FIG. 11D a generally perspective illustrative view similar to FIG. 11C, but showing the draw latch connector member moved into a closed position to draw the other of the draw tubes closer so as to positively pre-load the Styrofoam shape component of the apparatus of the invention prior to pouring concrete.

FIG. 12 is an enlarged cross-sectional view taken along lines 12-12 of FIG. 11.

FIG. 12A is an enlarged, fragmentary cross-sectional view of the draw latch area of FIG. 12, but showing the draw latch connector member moved into a closed position to draw the spaced apart draw tube closer so as to positively pre-load the Styrofoam shape component of the apparatus of the invention prior to pouring concrete.

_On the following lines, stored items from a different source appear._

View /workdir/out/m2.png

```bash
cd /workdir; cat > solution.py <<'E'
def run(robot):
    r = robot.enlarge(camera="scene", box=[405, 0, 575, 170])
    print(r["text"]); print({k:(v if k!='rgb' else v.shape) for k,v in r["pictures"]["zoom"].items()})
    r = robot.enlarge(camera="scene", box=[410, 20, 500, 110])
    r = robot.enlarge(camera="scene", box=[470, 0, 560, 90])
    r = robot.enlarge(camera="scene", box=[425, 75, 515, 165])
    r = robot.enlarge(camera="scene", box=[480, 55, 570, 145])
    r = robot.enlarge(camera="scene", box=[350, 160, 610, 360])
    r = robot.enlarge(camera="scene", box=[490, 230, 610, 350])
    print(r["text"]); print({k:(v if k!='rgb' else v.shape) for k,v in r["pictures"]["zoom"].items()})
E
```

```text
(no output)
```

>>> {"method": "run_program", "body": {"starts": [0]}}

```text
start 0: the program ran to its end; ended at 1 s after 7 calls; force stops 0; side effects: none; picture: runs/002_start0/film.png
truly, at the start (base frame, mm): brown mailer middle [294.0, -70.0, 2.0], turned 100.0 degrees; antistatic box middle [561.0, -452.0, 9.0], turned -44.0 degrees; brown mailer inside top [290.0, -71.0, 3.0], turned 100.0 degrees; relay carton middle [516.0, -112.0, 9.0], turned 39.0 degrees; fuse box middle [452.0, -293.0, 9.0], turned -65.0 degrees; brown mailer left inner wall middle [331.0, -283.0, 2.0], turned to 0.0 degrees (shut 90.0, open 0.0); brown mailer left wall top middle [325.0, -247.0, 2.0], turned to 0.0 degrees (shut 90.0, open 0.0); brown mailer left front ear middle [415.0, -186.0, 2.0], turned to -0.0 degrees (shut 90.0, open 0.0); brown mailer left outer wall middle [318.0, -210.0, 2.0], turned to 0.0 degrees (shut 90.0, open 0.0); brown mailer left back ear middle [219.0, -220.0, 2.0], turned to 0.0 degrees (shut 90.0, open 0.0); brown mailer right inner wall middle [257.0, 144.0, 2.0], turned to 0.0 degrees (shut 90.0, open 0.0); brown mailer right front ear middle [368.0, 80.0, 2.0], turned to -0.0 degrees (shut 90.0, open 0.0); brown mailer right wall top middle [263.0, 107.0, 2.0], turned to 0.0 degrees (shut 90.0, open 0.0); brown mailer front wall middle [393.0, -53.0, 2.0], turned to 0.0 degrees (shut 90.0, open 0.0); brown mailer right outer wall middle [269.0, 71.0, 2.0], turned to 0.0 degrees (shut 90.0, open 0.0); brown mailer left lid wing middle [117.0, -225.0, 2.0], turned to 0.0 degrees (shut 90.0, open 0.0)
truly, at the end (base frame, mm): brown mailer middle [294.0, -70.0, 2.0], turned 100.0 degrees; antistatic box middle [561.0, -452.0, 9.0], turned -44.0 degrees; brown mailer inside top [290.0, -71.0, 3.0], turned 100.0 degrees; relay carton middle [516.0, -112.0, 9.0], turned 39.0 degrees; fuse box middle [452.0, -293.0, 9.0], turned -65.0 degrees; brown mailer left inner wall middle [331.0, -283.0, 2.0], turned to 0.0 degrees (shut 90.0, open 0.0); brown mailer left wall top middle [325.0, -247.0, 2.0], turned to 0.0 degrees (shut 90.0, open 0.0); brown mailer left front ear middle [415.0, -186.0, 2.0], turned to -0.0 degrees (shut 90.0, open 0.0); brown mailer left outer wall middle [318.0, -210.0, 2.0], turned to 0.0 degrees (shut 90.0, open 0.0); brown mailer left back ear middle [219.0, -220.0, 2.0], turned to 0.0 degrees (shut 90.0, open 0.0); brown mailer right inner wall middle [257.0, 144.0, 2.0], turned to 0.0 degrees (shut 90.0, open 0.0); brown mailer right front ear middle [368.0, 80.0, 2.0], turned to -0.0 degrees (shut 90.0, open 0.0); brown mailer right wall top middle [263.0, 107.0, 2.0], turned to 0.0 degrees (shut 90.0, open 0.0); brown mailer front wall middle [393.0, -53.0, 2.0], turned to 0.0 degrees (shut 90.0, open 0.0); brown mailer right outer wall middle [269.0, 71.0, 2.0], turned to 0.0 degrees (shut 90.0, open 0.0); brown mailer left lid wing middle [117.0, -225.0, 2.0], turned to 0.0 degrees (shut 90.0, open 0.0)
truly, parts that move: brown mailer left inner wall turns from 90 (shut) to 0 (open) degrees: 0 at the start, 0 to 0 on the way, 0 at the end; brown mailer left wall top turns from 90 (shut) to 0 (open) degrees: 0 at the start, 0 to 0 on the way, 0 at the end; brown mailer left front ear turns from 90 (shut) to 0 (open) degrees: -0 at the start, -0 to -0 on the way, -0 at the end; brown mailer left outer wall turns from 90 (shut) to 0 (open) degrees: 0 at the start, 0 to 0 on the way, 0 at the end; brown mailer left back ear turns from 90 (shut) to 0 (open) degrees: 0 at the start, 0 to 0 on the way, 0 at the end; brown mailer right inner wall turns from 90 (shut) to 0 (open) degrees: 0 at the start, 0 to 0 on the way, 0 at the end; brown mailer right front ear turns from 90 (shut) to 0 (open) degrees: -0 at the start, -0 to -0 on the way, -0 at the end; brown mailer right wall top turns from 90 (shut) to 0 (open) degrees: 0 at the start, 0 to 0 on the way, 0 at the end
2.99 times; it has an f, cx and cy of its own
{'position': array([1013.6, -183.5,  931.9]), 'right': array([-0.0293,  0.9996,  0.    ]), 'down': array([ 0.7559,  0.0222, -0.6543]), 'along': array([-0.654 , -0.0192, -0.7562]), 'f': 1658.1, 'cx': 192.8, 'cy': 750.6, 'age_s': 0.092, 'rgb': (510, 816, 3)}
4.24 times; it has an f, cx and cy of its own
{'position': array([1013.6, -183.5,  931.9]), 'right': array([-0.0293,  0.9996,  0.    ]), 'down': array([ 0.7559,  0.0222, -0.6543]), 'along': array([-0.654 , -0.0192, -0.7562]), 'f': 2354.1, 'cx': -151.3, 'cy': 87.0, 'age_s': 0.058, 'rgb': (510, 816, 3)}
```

FIG. 13 is a cross-sectional view of an alternate form of column shape that can be produced in accordance with an alternate form of the method of the invention.

FIG. 14 is a cross-sectional view of still another form of column shape that can be produced in accordance with an alternate form of the method of the invention.

FIG. 15 is a cross-sectional view of still another form of column shape that can be produced in accordance with an alternate form of the method of the invention.

DETAILED DESCRIPTION OF THE INVENTION

Referring to the drawings and particularly to FIGS. 1, 3, 4 and 5, the various components of one form of the apparatus of the invention for constructing a concrete column are there shown. One of the most important and unique components of the apparatus is the novel securement component 14 the character of which it is shown in FIG. 1 of the drawings. The details of the construction and operation of this important securement component will presently be described. FIG. 6 of the drawings shows the securement component 14 of the concrete forming system of the invention encircling the equally important, rigid elongate member 16 of the invention. Member 16 has a concrete receiving chamber 16a that is here shown as being generally fluted in cross-section and within which an elongate metal reinforcing member 18 is centrally disposed. It is to be understood that the concrete receiving chamber can also be generally rectangular in cross-section (FIG. 7), can be generally circular in cross-section (FIG. 8) and can be generally octagonal in cross-section (FIG. 9). It is apparent that the shape of the concrete receiving chamber dictates the shape of the outer surface of the concrete column that is to be formed in accordance with the method of the invention.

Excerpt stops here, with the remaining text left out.